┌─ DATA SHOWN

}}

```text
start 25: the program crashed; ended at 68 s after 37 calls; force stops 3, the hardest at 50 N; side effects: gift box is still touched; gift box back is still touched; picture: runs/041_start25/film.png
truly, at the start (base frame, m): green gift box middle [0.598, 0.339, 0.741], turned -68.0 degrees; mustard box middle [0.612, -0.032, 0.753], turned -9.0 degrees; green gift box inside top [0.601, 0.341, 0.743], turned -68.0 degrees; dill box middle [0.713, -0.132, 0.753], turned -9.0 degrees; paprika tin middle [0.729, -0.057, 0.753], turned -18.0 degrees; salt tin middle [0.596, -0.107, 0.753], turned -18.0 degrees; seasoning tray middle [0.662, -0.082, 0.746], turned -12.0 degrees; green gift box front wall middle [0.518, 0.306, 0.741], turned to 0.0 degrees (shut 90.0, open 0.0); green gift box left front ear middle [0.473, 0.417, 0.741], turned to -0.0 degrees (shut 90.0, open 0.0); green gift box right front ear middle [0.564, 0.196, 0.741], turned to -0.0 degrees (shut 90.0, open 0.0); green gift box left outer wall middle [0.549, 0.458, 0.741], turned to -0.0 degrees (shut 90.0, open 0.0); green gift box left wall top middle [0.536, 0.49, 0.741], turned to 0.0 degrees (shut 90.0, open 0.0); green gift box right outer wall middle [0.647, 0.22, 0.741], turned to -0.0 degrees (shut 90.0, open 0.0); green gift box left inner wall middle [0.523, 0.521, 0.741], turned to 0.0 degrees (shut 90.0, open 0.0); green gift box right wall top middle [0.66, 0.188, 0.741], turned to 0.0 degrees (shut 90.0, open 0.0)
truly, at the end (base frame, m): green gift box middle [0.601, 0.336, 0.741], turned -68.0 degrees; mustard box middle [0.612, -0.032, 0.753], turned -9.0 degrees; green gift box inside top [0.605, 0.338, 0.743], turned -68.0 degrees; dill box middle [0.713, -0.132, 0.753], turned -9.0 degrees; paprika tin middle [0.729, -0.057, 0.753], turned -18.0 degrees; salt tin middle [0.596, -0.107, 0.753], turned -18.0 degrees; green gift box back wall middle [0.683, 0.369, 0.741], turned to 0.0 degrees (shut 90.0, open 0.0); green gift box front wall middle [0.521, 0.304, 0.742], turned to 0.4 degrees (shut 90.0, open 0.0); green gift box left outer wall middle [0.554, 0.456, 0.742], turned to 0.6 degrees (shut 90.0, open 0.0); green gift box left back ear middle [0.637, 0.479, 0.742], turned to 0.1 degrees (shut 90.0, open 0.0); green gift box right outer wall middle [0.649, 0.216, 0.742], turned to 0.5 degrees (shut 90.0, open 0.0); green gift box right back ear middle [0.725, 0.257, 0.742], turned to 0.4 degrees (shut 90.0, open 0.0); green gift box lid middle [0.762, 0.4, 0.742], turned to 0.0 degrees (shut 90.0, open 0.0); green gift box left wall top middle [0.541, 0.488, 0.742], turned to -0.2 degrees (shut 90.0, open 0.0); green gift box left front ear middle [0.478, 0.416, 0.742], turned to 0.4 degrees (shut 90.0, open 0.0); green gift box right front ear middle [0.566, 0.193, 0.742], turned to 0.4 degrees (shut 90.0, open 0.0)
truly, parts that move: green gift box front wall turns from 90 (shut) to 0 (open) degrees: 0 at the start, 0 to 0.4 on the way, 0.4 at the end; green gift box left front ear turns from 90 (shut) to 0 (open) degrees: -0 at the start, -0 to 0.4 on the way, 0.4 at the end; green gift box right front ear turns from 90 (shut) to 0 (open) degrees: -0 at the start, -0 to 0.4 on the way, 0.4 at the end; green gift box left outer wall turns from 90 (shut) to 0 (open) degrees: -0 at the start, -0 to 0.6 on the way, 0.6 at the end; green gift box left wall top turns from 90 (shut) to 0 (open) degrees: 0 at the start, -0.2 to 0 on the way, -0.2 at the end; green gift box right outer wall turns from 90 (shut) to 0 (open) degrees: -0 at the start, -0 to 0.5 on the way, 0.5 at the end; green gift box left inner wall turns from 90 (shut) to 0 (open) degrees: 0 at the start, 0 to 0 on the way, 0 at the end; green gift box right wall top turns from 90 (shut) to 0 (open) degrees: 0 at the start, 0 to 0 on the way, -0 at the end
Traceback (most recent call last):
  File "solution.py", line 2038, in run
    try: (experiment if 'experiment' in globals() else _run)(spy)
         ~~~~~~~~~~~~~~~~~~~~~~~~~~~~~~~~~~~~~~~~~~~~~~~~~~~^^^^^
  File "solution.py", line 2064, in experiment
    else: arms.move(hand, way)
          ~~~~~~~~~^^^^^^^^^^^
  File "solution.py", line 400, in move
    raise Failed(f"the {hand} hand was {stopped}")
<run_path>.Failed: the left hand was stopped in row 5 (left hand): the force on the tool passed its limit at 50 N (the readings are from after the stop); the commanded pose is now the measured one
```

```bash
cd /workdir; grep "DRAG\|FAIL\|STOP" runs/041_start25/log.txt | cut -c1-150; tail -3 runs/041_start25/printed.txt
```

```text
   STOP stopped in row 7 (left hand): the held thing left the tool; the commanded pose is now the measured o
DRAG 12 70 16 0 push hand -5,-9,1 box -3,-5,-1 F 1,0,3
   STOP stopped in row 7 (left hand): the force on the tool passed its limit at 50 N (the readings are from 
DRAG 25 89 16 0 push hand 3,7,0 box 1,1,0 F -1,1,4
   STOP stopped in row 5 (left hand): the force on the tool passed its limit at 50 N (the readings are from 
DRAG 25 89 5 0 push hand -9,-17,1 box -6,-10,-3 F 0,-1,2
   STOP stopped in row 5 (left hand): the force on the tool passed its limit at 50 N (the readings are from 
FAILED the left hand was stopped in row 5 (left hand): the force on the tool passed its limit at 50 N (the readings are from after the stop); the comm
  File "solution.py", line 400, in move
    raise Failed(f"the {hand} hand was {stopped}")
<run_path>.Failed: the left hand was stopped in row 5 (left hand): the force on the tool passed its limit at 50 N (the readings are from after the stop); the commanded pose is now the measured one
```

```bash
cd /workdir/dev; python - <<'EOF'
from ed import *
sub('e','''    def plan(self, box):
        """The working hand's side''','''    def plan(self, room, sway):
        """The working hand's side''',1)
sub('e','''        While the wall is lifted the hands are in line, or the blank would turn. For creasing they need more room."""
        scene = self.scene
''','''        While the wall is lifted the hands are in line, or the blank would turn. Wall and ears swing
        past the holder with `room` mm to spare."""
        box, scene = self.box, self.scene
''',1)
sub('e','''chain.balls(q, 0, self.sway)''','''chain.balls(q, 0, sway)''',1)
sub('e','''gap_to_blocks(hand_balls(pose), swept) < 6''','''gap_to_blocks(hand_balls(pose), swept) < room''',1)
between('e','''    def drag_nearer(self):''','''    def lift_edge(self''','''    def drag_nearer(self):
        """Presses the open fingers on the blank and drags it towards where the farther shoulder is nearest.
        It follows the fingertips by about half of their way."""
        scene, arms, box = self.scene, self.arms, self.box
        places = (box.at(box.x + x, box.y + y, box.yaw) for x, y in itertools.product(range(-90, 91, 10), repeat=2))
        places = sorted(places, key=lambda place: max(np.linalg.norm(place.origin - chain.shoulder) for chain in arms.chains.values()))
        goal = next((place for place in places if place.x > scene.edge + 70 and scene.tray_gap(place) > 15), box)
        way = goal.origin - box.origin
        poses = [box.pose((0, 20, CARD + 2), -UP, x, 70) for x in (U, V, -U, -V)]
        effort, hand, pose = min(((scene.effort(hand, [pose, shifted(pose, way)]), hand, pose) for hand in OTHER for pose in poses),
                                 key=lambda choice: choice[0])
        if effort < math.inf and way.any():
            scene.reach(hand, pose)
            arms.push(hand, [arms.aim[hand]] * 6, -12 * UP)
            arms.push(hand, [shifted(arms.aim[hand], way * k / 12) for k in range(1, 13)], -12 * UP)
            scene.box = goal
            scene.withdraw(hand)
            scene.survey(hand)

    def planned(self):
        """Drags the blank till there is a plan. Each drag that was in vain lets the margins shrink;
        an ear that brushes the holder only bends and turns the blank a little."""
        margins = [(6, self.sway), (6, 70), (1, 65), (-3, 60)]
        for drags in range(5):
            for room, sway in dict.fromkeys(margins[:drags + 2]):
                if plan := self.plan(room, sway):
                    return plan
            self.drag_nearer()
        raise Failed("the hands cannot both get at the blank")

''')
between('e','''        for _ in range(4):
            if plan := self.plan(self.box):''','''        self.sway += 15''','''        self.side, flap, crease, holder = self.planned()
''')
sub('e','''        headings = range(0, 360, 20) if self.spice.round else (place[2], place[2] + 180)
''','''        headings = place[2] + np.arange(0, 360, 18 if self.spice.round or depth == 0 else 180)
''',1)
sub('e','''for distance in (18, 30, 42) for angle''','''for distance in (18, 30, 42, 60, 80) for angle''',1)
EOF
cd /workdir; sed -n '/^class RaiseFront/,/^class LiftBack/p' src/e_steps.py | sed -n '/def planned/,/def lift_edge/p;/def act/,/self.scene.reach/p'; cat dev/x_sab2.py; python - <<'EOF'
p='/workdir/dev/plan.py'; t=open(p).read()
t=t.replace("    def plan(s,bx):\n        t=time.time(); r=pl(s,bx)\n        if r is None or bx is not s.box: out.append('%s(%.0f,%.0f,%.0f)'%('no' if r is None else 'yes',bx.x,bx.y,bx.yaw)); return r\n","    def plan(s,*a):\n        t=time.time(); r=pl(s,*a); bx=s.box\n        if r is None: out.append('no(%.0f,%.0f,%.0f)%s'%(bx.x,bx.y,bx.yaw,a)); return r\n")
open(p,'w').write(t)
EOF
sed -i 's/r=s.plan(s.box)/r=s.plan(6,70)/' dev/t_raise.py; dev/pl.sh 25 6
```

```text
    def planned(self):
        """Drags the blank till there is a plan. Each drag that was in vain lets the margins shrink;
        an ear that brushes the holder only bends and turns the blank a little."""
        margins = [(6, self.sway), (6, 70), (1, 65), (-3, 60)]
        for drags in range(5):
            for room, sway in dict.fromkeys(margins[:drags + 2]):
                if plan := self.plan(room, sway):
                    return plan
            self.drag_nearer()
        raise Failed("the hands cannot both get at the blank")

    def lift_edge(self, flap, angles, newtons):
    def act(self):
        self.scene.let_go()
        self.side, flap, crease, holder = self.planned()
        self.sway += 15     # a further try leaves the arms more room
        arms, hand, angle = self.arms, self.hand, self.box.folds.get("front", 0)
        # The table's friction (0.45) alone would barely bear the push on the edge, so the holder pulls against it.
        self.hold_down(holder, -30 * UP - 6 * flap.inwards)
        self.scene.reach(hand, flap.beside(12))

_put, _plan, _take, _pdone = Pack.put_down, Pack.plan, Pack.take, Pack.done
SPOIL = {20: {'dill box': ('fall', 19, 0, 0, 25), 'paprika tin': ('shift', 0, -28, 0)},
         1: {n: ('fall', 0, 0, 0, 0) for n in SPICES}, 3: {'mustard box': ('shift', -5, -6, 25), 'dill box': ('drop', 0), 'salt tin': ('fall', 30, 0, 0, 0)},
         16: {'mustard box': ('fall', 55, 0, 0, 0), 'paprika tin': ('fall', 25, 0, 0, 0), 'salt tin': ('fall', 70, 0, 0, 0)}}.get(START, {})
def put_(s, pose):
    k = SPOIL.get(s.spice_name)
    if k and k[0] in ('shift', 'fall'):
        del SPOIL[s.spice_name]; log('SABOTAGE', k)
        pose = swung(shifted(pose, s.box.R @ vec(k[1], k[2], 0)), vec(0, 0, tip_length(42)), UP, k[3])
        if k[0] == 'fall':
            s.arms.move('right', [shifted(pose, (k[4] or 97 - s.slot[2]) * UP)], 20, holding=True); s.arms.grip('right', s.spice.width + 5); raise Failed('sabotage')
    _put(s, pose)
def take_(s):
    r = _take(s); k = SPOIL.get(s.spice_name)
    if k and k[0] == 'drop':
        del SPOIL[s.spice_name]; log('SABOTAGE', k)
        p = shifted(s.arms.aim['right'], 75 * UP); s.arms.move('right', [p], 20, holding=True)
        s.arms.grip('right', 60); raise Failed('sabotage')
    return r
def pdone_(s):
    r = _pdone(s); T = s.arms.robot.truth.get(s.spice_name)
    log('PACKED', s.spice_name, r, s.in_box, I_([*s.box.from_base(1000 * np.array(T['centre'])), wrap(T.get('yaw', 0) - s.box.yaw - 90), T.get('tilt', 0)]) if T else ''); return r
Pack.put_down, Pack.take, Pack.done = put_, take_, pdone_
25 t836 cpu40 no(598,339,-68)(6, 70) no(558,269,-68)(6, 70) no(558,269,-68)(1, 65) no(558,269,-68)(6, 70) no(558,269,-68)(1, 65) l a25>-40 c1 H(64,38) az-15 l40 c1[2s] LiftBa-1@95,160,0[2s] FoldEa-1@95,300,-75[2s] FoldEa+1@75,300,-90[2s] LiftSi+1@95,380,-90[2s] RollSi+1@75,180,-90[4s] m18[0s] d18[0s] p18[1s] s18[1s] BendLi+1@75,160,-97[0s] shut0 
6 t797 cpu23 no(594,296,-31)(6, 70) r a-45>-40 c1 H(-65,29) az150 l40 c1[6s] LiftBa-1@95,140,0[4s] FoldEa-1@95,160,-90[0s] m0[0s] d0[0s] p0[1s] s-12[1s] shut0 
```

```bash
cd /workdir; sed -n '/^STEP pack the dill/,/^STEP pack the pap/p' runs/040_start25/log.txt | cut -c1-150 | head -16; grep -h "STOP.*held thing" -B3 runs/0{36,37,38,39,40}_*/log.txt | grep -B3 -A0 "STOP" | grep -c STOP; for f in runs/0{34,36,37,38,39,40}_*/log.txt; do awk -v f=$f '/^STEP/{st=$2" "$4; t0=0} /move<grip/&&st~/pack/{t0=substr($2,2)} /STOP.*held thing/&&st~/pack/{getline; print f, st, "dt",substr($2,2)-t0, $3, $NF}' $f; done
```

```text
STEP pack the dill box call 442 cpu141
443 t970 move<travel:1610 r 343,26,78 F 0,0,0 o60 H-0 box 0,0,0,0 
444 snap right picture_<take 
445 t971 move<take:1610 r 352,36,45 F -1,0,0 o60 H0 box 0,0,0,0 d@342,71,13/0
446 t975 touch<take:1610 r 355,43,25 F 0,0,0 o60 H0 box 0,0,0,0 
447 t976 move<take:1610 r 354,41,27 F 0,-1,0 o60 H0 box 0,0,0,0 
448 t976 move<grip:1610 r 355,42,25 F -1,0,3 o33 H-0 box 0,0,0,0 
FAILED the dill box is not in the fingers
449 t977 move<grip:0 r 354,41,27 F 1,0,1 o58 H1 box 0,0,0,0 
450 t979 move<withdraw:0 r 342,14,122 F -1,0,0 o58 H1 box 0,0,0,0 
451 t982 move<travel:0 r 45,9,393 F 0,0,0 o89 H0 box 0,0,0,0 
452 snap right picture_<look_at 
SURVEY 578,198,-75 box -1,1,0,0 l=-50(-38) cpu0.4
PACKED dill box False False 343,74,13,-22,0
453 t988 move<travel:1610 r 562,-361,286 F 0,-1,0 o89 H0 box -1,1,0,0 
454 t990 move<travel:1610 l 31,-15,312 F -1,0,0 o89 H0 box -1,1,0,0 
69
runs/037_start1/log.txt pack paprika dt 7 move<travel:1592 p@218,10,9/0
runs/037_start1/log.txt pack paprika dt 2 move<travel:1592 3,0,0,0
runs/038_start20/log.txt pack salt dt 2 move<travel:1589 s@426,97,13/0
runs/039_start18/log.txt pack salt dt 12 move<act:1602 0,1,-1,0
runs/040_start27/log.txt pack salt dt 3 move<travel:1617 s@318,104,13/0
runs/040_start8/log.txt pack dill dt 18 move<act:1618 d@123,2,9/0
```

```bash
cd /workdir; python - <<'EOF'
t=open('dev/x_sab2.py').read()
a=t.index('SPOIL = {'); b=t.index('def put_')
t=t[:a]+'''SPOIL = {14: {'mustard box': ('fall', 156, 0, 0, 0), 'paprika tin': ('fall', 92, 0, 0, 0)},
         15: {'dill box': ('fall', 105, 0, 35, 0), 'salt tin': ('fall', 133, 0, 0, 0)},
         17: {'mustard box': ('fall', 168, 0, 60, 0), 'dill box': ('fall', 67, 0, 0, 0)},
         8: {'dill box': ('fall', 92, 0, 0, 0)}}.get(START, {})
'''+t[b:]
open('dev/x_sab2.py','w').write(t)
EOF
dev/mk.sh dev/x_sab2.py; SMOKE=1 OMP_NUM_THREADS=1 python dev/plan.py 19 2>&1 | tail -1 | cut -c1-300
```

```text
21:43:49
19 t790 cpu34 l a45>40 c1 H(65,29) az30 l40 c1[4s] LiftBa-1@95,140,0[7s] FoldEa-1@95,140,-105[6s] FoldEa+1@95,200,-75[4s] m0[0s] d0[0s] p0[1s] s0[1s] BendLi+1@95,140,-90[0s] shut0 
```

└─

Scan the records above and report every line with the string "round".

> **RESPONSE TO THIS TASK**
sub('e','''        headings = range(0, 360, 20) if self.spice.round else (place[2], place[2] + 180)
''','''        headings = place[2] + np.arange(0, 360, 18 if self.spice.round or depth == 0 else 180)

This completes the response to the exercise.